La moda del vermut no pasa y sigue siendo la bebida del aperitivo de los tarraconenses, en vaso o en copa, pero siempre con hielo, una rodajita de limón, otra de naranja y un chorrito de sifón. En este aperitivo nunca faltan las olivas y las patatas fritas; Yzaguirre (fundada en 1884) y Miró (en 1957), las dos de Reus, son las marcas preferidas. Siguiendo las nuevas modas de recuperar los sabores de antaño renacen como ave fénix la cerveza Rosita (Original, D’Ivori y la negra hecha con avellanas de Alcover) y el Suau, una bebida refrescante elaborada con café, gaseosa y azúcar, y que se ha de beber muy fría. El chartreuse no renace porque nunca se fue y sigue estando de moda; la mamadeta (chartreuse con granizado de limón) es la bebida oficial en las fiestas de Santa Tecla, ya que no hay que olvidar que los monjes cartujos franceses tuvieron una destilería en la Plaça dels Infants de Tarragona hasta el año 1989. El vino se guarda para las comidas.

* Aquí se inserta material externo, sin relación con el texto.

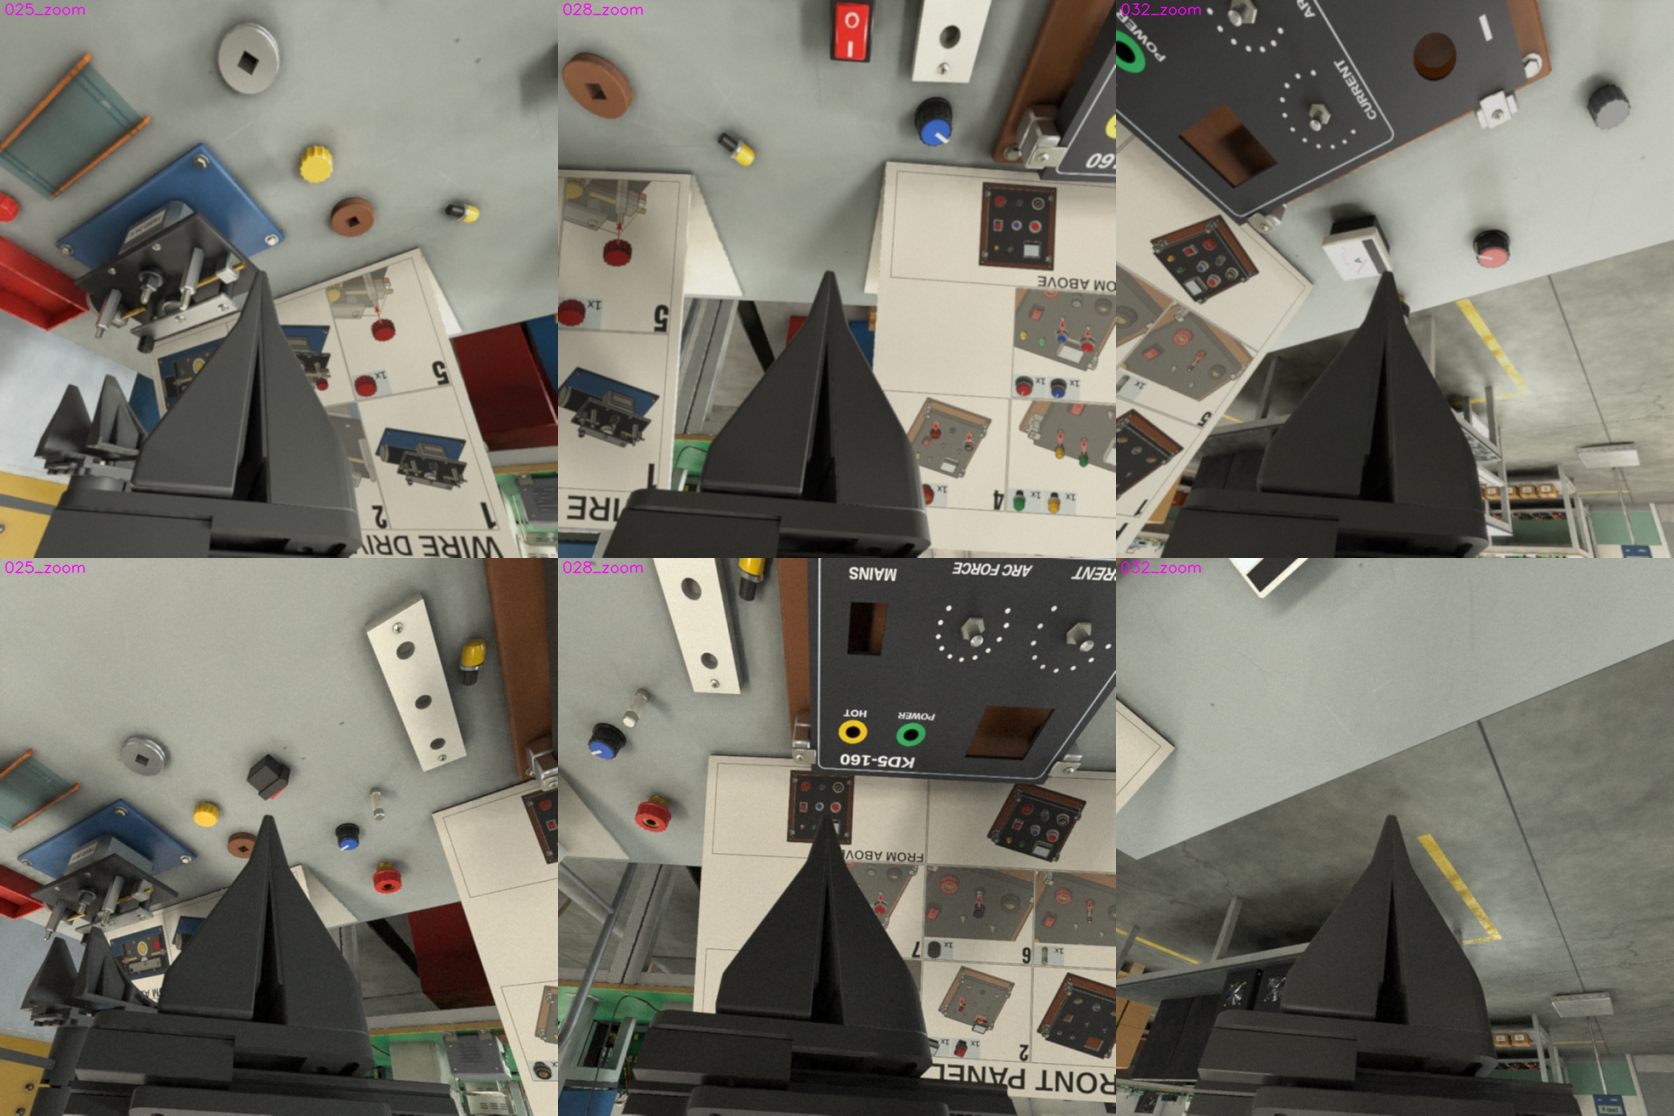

Hay otras ofertas gastronómicas diferentes, como las que nos propone Tastets de ciutat (Degustando la ciudad). Son reuniones alrededor de una mesa, en una terraza, con un guía profesional que nos explica la ruta elegida. Hay tres rutas marcadas: la del Circo Romano, cuya reunión se hace en una terraza en la misma Plaza de la Font, situada encima de lo que fue el circo romano; la Ruta de la Catedral, con las explicaciones de la ciudad medieval, y la del Serrallo, que saborea la gastronomía del barrio pesquero y la historia de esos terrenos ganados al mar. El que la reunión se haga en una terraza no es cuestión baladí, ya que en las rutas se ofrece una bebida y una tapa gastronómica relacionada con la época (Roma, medieval y guiso marinero). Es una manera muy cómoda y lúdica de conocer la historia desde otra perspectiva.

Un menú romano.

Otra propuesta interesante es Tarraco Viva, un festival que pretende divulgar el patrimonio histórico y sensibilizar a los ciudadanos de la importancia de conservarlo. Durante el mes de mayo la ciudad se transforma y la Roma antigua resurge en cada esquina: teatro, música, mercados y gastronomía. La asociación Tarraco a Taula organiza también en esos días auténticos menús romanos con algunos restaurantes de la ciudad, incluyendo platos como pulpo a la brasa con rosas o higos con pato.

Por último, podemos contactar con un bloguero, muy conocido en el mundo de los cocinitas, el cocinerofiel.com, que aspira a redescubrir “el estilo de vida mediterráneo a través de historias cotidianas y personas extraordinarias”. Y seguro que nos dará algunas pistas interesantes.